Cisco is the leading computer networking company in the world. Its routers and switches have become the backbone of many IT and telecommunications operations, giving Cisco strong branding and strong pricing power. Because Cisco networking equipment is the backbone of the internet the company is expected to continue to have a bright future. That said, IT buying tends to go in cycles, driven by new developments in technology, and that makes Cisco stock volatile and at times choppy. Traders willing to watch technology cycles should be happy to trade Cisco shares.
- Is Cisco Systems the best computer networking stock for trading?
Cisco Systems in undeniably the best computer networking company, but is its stock the best in the industry too? We can’t answer that question for certain, but Cisco Systems stock does benefit from a great deal of liquidity. It also sees rapid moves in either direction, often based on broader industry trends. That makes it a great stock for trading during these periods of volatility, and both day traders and scalpers can do well trading Cisco shares. Swing traders should also keep an eye on the stock as the sharp moves higher and lower usually last several days to weeks.
- What’s the best strategy for trading Cisco Systems shares?

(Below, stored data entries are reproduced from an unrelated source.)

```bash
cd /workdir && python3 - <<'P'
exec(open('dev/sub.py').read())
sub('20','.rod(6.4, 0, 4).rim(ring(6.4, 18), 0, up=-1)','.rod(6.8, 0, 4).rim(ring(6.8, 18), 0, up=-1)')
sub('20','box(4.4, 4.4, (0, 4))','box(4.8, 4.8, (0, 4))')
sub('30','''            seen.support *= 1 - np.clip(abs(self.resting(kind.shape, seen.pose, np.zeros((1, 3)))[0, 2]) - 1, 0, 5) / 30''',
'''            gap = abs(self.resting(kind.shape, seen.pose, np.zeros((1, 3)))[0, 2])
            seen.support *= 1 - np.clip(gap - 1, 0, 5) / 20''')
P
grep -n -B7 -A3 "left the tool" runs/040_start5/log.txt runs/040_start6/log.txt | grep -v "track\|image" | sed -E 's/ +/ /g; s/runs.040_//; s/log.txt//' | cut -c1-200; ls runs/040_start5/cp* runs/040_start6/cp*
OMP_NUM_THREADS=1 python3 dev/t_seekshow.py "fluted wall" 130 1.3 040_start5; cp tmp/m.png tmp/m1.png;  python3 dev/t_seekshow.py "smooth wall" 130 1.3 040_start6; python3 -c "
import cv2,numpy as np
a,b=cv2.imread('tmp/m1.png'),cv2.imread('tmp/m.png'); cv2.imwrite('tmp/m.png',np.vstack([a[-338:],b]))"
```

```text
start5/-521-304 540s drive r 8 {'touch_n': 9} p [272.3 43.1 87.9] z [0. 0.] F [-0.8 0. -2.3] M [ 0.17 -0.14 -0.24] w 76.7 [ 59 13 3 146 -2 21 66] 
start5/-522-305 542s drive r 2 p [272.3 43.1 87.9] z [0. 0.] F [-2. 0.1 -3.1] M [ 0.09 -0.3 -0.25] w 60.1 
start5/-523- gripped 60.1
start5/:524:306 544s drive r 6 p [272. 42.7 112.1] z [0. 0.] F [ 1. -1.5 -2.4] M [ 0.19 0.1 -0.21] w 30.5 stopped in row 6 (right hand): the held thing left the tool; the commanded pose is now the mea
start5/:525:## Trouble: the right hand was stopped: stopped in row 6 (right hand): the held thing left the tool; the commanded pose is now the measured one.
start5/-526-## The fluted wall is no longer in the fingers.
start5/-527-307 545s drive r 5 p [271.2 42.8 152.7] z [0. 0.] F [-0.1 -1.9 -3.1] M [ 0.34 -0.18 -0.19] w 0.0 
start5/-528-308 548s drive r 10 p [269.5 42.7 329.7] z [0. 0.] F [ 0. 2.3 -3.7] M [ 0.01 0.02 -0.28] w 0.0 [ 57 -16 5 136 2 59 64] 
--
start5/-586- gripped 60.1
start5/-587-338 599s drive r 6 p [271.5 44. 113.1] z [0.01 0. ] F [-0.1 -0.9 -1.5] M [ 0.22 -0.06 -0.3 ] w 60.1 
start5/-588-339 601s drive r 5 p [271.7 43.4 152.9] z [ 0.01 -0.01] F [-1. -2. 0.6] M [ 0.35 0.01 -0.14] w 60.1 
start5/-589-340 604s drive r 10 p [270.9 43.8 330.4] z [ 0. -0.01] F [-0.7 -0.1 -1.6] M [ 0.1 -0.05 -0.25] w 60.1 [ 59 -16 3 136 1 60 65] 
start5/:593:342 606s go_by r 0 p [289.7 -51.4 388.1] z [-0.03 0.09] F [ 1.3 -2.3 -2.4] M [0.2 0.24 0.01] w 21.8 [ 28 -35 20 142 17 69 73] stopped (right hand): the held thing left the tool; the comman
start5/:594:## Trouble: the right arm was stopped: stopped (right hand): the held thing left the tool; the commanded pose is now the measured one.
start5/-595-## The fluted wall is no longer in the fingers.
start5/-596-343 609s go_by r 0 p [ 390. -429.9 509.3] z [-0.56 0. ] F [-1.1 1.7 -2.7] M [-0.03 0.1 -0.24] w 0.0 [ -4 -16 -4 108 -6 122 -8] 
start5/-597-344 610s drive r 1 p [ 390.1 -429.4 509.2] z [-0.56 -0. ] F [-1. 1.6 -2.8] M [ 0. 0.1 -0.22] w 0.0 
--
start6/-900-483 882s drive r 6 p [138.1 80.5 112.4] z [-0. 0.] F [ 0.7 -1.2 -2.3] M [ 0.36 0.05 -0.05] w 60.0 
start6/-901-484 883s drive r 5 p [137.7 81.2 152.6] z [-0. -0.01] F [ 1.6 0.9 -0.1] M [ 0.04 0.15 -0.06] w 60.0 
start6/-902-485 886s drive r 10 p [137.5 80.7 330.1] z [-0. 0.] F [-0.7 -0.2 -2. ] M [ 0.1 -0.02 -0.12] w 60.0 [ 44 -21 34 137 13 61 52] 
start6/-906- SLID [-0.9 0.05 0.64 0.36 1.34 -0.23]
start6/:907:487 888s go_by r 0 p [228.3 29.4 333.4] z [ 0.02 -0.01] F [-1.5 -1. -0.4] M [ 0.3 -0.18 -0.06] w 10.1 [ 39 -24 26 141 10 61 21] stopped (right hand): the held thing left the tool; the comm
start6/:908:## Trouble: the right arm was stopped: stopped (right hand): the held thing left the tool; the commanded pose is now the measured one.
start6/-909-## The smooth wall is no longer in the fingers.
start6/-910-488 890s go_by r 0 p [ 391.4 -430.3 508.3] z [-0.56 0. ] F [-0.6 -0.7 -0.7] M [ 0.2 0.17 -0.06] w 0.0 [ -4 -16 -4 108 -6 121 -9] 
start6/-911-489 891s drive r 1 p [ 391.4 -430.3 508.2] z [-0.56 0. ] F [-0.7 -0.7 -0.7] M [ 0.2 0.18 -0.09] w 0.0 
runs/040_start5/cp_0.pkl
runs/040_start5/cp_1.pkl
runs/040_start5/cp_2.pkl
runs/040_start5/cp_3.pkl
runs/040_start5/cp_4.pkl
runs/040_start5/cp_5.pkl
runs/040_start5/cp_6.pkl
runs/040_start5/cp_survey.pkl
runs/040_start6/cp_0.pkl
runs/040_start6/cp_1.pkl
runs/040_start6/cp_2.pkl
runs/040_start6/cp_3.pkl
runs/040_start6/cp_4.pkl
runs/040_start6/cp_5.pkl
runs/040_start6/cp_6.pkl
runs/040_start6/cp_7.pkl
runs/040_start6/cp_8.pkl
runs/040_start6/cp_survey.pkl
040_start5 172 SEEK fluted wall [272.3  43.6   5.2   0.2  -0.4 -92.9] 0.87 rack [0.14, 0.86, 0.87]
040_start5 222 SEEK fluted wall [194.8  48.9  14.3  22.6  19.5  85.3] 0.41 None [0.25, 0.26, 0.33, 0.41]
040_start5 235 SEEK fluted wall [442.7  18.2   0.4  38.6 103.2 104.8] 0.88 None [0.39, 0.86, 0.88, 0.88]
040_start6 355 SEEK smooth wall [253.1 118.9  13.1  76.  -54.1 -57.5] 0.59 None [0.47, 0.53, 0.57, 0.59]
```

Cisco Systems shares tend to large moves over a short period of time followed by consolidation at the new levels. With that in mind we like to use a breakout strategy for trading this stock. Because the sharp moves in the stock can take a few weeks to completely develop it is possible to catch these moves near their beginnings if you are looking for them. The breakout strategy does just that, it looks for sharp moves off bases that have been formed during a consolidation period.